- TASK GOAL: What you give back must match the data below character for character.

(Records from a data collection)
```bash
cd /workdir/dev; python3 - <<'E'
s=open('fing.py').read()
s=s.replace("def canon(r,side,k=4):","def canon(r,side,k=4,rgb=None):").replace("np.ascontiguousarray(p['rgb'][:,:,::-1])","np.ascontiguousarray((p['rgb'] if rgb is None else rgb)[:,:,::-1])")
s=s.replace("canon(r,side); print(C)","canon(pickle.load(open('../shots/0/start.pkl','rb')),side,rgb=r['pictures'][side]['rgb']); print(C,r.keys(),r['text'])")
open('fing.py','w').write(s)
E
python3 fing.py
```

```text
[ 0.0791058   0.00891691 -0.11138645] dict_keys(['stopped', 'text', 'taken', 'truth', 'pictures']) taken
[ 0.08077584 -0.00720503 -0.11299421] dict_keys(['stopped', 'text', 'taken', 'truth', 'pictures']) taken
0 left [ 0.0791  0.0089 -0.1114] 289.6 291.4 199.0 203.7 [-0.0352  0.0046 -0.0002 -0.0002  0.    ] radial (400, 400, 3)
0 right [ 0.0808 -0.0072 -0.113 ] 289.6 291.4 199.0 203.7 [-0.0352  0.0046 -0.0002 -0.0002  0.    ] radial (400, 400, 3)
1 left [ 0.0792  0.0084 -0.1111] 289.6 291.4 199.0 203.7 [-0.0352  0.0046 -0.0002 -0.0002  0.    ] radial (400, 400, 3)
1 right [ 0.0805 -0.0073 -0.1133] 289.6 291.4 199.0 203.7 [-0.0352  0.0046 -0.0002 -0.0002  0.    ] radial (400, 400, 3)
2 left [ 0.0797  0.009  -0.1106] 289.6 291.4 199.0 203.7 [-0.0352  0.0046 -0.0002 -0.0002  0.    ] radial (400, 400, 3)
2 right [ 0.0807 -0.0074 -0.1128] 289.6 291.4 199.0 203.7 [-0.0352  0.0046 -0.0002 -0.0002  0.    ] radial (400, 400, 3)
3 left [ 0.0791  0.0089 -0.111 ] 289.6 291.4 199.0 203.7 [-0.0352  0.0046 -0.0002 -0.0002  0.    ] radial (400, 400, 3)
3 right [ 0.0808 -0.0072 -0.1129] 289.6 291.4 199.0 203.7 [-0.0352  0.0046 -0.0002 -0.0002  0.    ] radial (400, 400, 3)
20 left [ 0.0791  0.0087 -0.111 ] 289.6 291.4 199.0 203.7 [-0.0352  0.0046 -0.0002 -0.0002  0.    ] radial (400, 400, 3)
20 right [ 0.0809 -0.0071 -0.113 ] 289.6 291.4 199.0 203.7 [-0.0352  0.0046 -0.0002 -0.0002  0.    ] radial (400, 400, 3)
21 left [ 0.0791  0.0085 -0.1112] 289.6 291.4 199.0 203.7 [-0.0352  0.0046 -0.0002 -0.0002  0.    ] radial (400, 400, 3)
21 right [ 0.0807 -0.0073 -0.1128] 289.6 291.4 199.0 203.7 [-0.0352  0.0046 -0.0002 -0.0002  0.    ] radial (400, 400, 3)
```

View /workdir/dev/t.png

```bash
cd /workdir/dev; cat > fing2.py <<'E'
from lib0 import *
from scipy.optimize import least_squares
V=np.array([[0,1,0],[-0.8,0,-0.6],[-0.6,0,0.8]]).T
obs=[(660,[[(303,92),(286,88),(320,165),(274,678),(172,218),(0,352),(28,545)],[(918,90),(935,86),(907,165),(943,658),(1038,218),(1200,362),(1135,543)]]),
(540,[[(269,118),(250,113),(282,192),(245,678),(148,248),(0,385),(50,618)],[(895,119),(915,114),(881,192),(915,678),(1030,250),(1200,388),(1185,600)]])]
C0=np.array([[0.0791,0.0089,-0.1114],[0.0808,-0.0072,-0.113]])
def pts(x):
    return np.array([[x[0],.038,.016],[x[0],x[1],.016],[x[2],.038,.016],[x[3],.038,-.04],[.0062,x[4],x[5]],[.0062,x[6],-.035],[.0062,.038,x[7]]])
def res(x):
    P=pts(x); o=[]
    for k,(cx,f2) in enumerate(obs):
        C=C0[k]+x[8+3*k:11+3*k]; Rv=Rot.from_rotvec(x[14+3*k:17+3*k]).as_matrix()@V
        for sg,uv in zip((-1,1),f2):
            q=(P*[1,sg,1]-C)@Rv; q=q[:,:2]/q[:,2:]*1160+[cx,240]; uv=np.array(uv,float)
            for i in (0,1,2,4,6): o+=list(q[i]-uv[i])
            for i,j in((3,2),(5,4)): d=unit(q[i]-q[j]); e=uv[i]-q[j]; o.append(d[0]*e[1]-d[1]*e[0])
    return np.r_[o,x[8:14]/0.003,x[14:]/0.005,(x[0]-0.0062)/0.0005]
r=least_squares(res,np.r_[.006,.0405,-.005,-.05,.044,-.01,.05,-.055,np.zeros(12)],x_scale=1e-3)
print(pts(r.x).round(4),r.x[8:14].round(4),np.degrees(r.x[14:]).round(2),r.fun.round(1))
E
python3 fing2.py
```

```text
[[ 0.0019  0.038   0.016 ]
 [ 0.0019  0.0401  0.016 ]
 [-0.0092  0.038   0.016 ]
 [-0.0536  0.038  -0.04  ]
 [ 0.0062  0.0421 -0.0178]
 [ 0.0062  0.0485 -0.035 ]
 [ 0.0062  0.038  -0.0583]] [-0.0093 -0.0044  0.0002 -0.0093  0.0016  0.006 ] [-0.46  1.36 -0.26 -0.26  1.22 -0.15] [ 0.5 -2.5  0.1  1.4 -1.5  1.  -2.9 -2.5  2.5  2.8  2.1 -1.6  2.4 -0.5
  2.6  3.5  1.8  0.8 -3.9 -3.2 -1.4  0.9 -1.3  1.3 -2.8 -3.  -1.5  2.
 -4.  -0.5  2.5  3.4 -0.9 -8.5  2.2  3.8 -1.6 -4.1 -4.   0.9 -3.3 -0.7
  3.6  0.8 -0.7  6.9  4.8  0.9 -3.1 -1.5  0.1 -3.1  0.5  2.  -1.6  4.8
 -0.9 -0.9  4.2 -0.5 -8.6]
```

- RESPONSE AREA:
```bash
cd /workdir/dev; python3 - <<'E'
s=open('fing.py').read()
s=s.replace("def canon(r,side,k=4):","def canon(r,side,k=4,rgb=None):").replace("np.ascontiguousarray(p['rgb'][:,:,::-1])","np.ascontiguousarray((p['rgb'] if rgb is None else rgb)[:,:,::-1])")
s=s.replace("canon(r,side); print(C)","canon(pickle.load(open('../shots/0/start.pkl','rb')),side,rgb=r['pictures'][side]['rgb']); print(C,r.keys(),r['text'])")
open('fing.py','w').write(s)
E
python3 fing.py
```

```text
[ 0.0791058   0.00891691 -0.11138645] dict_keys(['stopped', 'text', 'taken', 'truth', 'pictures']) taken
[ 0.08077584 -0.00720503 -0.11299421] dict_keys(['stopped', 'text', 'taken', 'truth', 'pictures']) taken
0 left [ 0.0791  0.0089 -0.1114] 289.6 291.4 199.0 203.7 [-0.0352  0.0046 -0.0002 -0.0002  0.    ] radial (400, 400, 3)
0 right [ 0.0808 -0.0072 -0.113 ] 289.6 291.4 199.0 203.7 [-0.0352  0.0046 -0.0002 -0.0002  0.    ] radial (400, 400, 3)
1 left [ 0.0792  0.0084 -0.1111] 289.6 291.4 199.0 203.7 [-0.0352  0.0046 -0.0002 -0.0002  0.    ] radial (400, 400, 3)
1 right [ 0.0805 -0.0073 -0.1133] 289.6 291.4 199.0 203.7 [-0.0352  0.0046 -0.0002 -0.0002  0.    ] radial (400, 400, 3)
2 left [ 0.0797  0.009  -0.1106] 289.6 291.4 199.0 203.7 [-0.0352  0.0046 -0.0002 -0.0002  0.    ] radial (400, 400, 3)
2 right [ 0.0807 -0.0074 -0.1128] 289.6 291.4 199.0 203.7 [-0.0352  0.0046 -0.0002 -0.0002  0.    ] radial (400, 400, 3)
3 left [ 0.0791  0.0089 -0.111 ] 289.6 291.4 199.0 203.7 [-0.0352  0.0046 -0.0002 -0.0002  0.    ] radial (400, 400, 3)
3 right [ 0.0808 -0.0072 -0.1129] 289.6 291.4 199.0 203.7 [-0.0352  0.0046 -0.0002 -0.0002  0.    ] radial (400, 400, 3)
20 left [ 0.0791  0.0087 -0.111 ] 289.6 291.4 199.0 203.7 [-0.0352  0.0046 -0.0002 -0.0002  0.    ] radial (400, 400, 3)
20 right [ 0.0809 -0.0071 -0.113 ] 289.6 291.4 199.0 203.7 [-0.0352  0.0046 -0.0002 -0.0002  0.    ] radial (400, 400, 3)
21 left [ 0.0791  0.0085 -0.1112] 289.6 291.4 199.0 203.7 [-0.0352  0.0046 -0.0002 -0.0002  0.    ] radial (400, 400, 3)
21 right [ 0.0807 -0.0073 -0.1128] 289.6 291.4 199.0 203.7 [-0.0352  0.0046 -0.0002 -0.0002  0.    ] radial (400, 400, 3)
```

View /workdir/dev/t.png

```bash
cd /workdir/dev; cat > fing2.py <<'E'
from lib0 import *
from scipy.optimize import least_squares
V=np.array([[0,1,0],[-0.8,0,-0.6],[-0.6,0,0.8]]).T
obs=[(660,[[(303,92),(286,88),(320,165),(274,678),(172,218),(0,352),(28,545)],[(918,90),(935,86),(907,165),(943,658),(1038,218),(1200,362),(1135,543)]]),
(540,[[(269,118),(250,113),(282,192),(245,678),(148,248),(0,385),(50,618)],[(895,119),(915,114),(881,192),(915,678),(1030,250),(1200,388),(1185,600)]])]
C0=np.array([[0.0791,0.0089,-0.1114],[0.0808,-0.0072,-0.113]])
def pts(x):
    return np.array([[x[0],.038,.016],[x[0],x[1],.016],[x[2],.038,.016],[x[3],.038,-.04],[.0062,x[4],x[5]],[.0062,x[6],-.035],[.0062,.038,x[7]]])
def res(x):
    P=pts(x); o=[]
    for k,(cx,f2) in enumerate(obs):
        C=C0[k]+x[8+3*k:11+3*k]; Rv=Rot.from_rotvec(x[14+3*k:17+3*k]).as_matrix()@V
        for sg,uv in zip((-1,1),f2):
            q=(P*[1,sg,1]-C)@Rv; q=q[:,:2]/q[:,2:]*1160+[cx,240]; uv=np.array(uv,float)
            for i in (0,1,2,4,6): o+=list(q[i]-uv[i])
            for i,j in((3,2),(5,4)): d=unit(q[i]-q[j]); e=uv[i]-q[j]; o.append(d[0]*e[1]-d[1]*e[0])
    return np.r_[o,x[8:14]/0.003,x[14:]/0.005,(x[0]-0.0062)/0.0005]
r=least_squares(res,np.r_[.006,.0405,-.005,-.05,.044,-.01,.05,-.055,np.zeros(12)],x_scale=1e-3)
print(pts(r.x).round(4),r.x[8:14].round(4),np.degrees(r.x[14:]).round(2),r.fun.round(1))
E
python3 fing2.py
```

```text
[[ 0.0019  0.038   0.016 ]
 [ 0.0019  0.0401  0.016 ]
 [-0.0092  0.038   0.016 ]
 [-0.0536  0.038  -0.04  ]
 [ 0.0062  0.0421 -0.0178]
 [ 0.0062  0.0485 -0.035 ]
 [ 0.0062  0.038  -0.0583]] [-0.0093 -0.0044  0.0002 -0.0093  0.0016  0.006 ] [-0.46  1.36 -0.26 -0.26  1.22 -0.15] [ 0.5 -2.5  0.1  1.4 -1.5  1.  -2.9 -2.5  2.5  2.8  2.1 -1.6  2.4 -0.5
  2.6  3.5  1.8  0.8 -3.9 -3.2 -1.4  0.9 -1.3  1.3 -2.8 -3.  -1.5  2.
 -4.  -0.5  2.5  3.4 -0.9 -8.5  2.2  3.8 -1.6 -4.1 -4.   0.9 -3.3 -0.7
  3.6  0.8 -0.7  6.9  4.8  0.9 -3.1 -1.5  0.1 -3.1  0.5  2.  -1.6  4.8
 -0.9 -0.9  4.2 -0.5 -8.6]
```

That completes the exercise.